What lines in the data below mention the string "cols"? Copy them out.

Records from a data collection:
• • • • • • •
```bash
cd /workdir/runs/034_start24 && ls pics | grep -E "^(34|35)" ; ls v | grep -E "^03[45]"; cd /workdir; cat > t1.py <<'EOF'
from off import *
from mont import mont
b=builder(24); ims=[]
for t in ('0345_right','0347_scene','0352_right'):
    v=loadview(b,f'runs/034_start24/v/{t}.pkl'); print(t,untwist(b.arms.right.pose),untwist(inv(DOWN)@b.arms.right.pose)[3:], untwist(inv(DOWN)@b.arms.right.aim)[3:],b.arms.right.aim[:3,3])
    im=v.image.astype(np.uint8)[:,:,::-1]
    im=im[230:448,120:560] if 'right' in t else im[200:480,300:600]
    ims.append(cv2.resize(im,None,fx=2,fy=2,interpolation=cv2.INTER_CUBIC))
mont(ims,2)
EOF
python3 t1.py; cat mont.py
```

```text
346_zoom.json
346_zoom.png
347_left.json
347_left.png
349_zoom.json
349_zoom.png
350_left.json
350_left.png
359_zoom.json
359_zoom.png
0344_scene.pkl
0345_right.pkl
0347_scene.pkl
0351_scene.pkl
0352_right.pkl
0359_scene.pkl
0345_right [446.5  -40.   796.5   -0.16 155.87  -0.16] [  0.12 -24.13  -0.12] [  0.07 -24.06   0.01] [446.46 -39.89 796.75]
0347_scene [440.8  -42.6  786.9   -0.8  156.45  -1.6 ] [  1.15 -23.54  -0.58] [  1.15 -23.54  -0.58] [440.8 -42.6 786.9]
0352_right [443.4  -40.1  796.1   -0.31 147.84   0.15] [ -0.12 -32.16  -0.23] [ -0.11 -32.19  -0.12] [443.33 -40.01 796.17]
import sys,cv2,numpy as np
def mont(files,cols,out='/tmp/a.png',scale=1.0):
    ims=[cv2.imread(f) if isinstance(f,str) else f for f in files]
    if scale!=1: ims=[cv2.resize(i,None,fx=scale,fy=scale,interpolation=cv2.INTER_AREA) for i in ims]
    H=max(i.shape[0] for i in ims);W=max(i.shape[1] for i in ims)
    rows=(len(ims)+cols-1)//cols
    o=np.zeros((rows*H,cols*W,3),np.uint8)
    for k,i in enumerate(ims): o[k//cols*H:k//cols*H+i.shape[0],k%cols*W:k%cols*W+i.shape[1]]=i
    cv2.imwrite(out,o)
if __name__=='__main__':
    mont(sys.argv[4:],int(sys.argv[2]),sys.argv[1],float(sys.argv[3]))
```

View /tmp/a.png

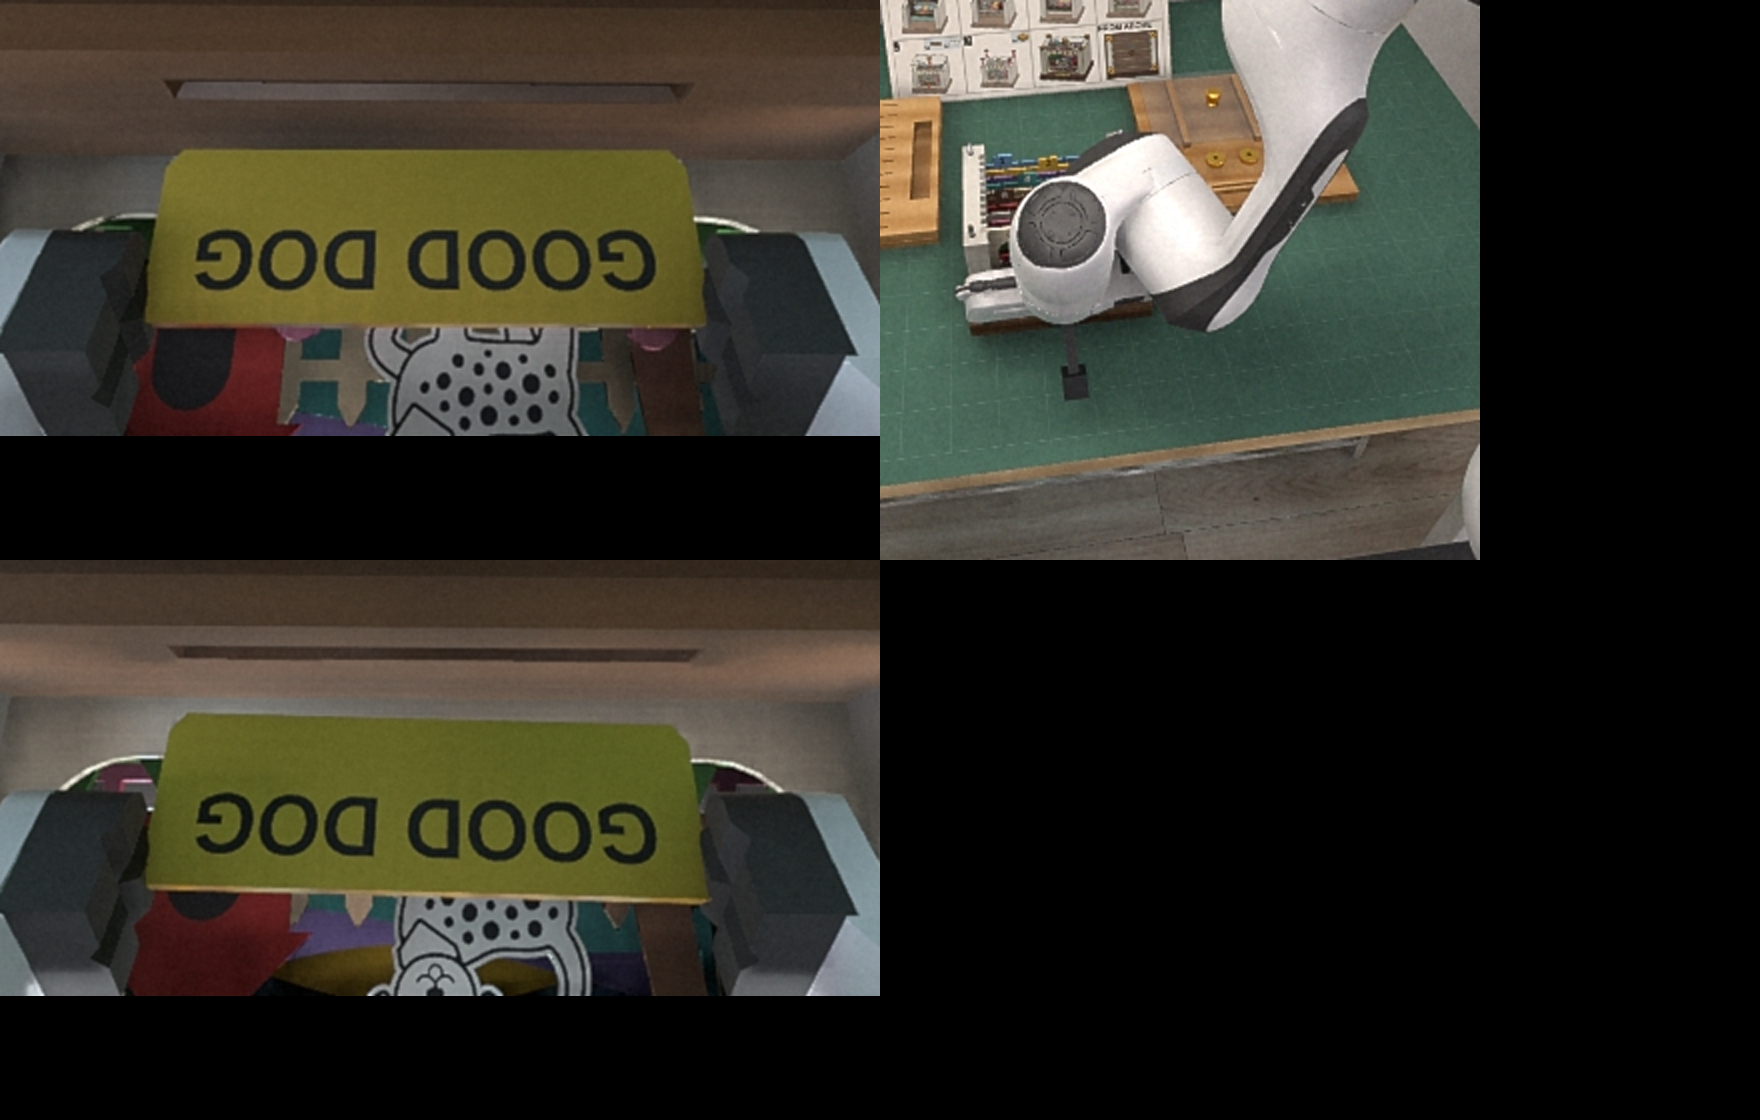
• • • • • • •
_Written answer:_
def mont(files,cols,out='/tmp/a.png',scale=1.0):
    rows=(len(ims)+cols-1)//cols
    o=np.zeros((rows*H,cols*W,3),np.uint8)
    for k,i in enumerate(ims): o[k//cols*H:k//cols*H+i.shape[0],k%cols*W:k%cols*W+i.shape[1]]=i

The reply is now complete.